Regrets: The Yummy Math activity will need to be revamped by me or the site itself if we are to continue it. The copy machine did not pick up the win totals of several teams, which led to me orally explaining those wins 10,000 times per class. Disaster. 


Glass Half-Full: Last year 45% of students answered the subtraction problem wrong. This year the number was not as bad although teaching the routine and the problem itself is still something worth while (and probably always will be). 

Link of the Day: I've always had an obsession with studying the size of lines. Now there's a little bit of research on them - at least in grocery stores. 

Wednesday, September 7, 2016

Day 3: Baseline

What Went Well: The baseline is kind of a painful time for me. I'm not really supposed to help students so we get a true idea of their floor. I also do not have papers to correct or anything to pass the time and be productive. Since I do not know the students, I decided to call up about eight or nine per class as they were working on the baseline and just ask them questions about themselves. In a way I was building up my own baseline for the year in terms of how to develop relationships with the students for the year ahead. I relied heavily on their Welcome to Math warm up from yesterday in which I asked them what they did for fun, who they admire, and the hardest thing that they have ever done. 

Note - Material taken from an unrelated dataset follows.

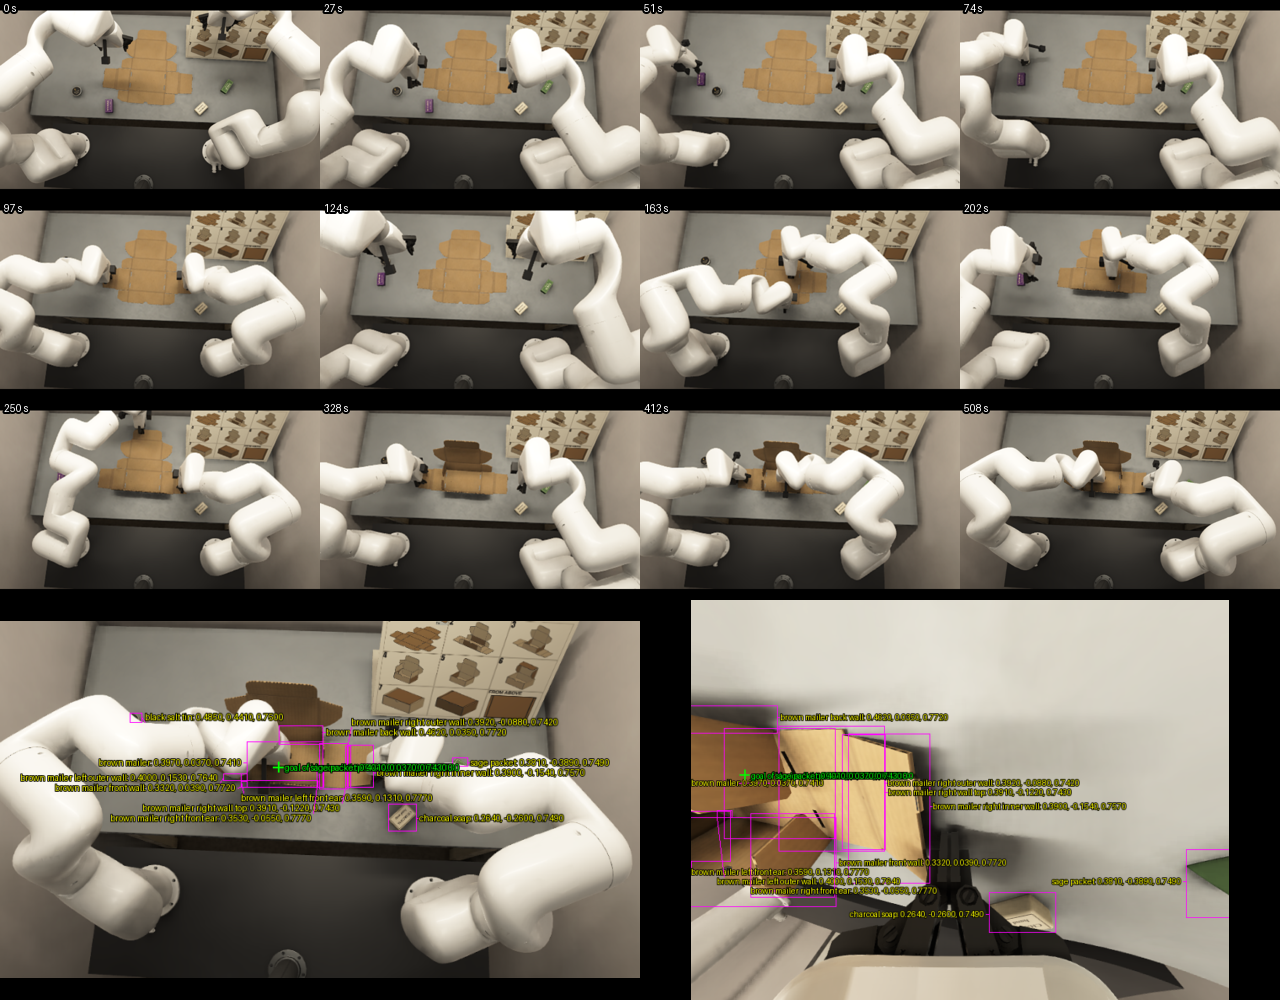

Regrets: I still have not gone over the syllabus through three days of school. This is a huge mistake on my part. I think next year we have to force it in within the first two days. I hate rushing like anyone else, but in all honesty students forget what's on the syllabus inevitably anyway and the fact is that I think the students would rather be engaged in the curriculum than talking about it on day four. They clearly want to be challenged based on the reactions I got to completing Pascal's Triangle yesterday and arranging the numbers one through nine in a 3 by 3 square to find an equivalent sum vertically, horizontally, and diagonally. 

Tuesday, September 6, 2016

Day 2: Where Does a 6th Graders Time Go?

Last year I was able to get to the syllabus, but this year we had picture day so classes were a little shorter and I was unable to get to the syllabus and the letter home from your fifth grade teacher. I would have had time to let the students start a letter and finish it at home, but the weekend was four days long, and asking for something from home under that premise is a recipe for disaster.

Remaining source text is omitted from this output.